The City, Pt. 3

Today is a day for great joy in the city. Stand in its throngs as the doors are thrown open, pouring out people whose arms all reach outward to touch and to hold, to lift and to twirl and to carry their loved ones up over the street, where dirt and debris all get trodden and ground into Earth’s finest dust. A warm wind comes to paint the sky, streaking cheeks with all that’s left of what was said, though we’re past that now.
Watch the men who take long strides, long lost friends all gripping hands or backs of heads, laughing just to feel some quivering bow-upon-string, this music of life. 
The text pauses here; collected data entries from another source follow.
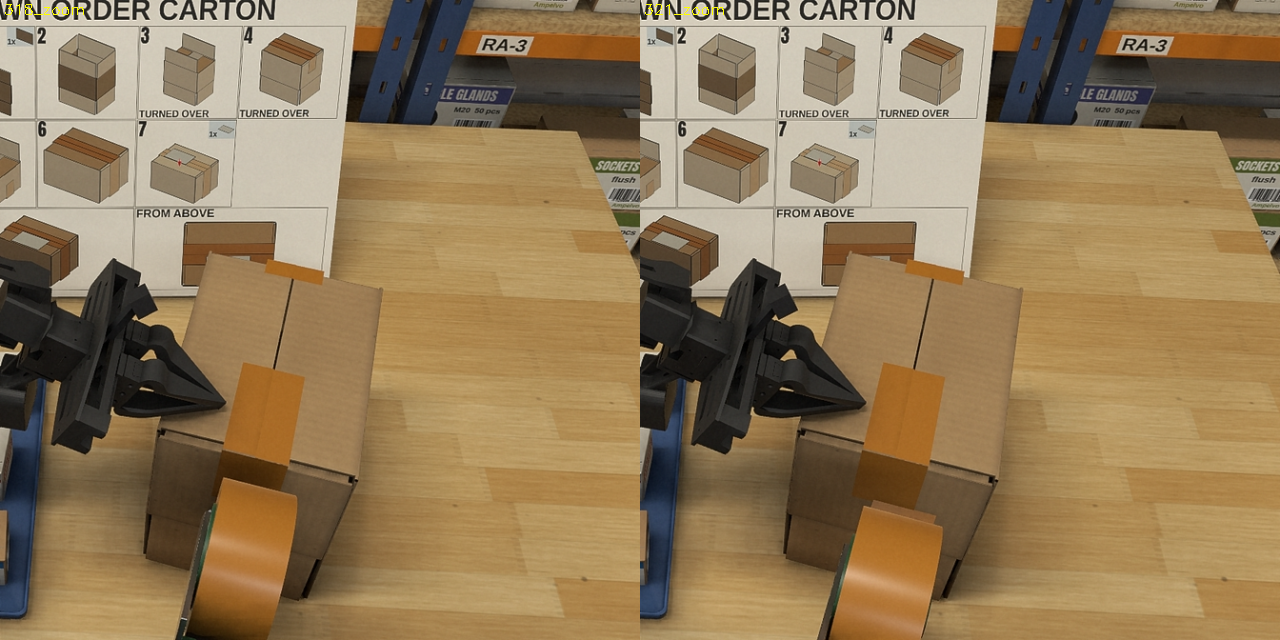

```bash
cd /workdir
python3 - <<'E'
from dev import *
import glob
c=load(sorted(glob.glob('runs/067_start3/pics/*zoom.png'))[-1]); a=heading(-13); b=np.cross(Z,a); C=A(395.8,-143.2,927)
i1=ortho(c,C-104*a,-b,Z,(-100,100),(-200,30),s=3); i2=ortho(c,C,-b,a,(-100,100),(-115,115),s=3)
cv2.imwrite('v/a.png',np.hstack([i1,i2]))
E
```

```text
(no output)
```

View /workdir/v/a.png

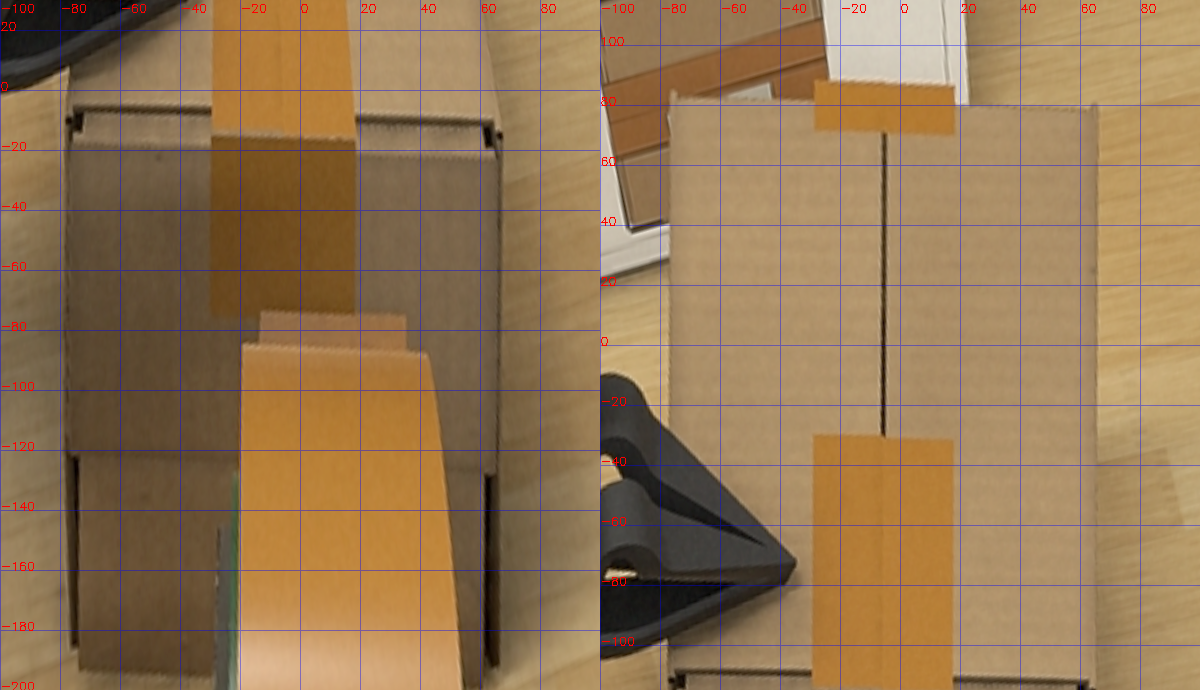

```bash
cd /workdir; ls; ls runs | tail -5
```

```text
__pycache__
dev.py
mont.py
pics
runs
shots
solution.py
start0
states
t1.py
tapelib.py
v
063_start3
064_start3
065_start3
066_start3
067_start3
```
Someone claps you on the back then hands you a drink, calls you by name, waves out an arm where people are dancing, hiking up skirts and kicking out feet, hands clapping to keep the time and always someone shouting, “More!”
You drink as children flutter past the legs-like-playgrounds, britches clean from living hidden; dirtied soon for the games are progressing. Mothers eye them, touching cheeks, holding hands, waists tied clean with cotton drape, rumpled soon for doors stand open—invitation—guests begetting strangers who make friends before the drink is done.

This crowd is beating like a heart, flapping wings, singing anthems, songs of life and of the fight that no-one can remember now. Joyful people all in crowds, holding Light as if it were a newborn babe, never spoiling, ever better than the way they feel today inside the city.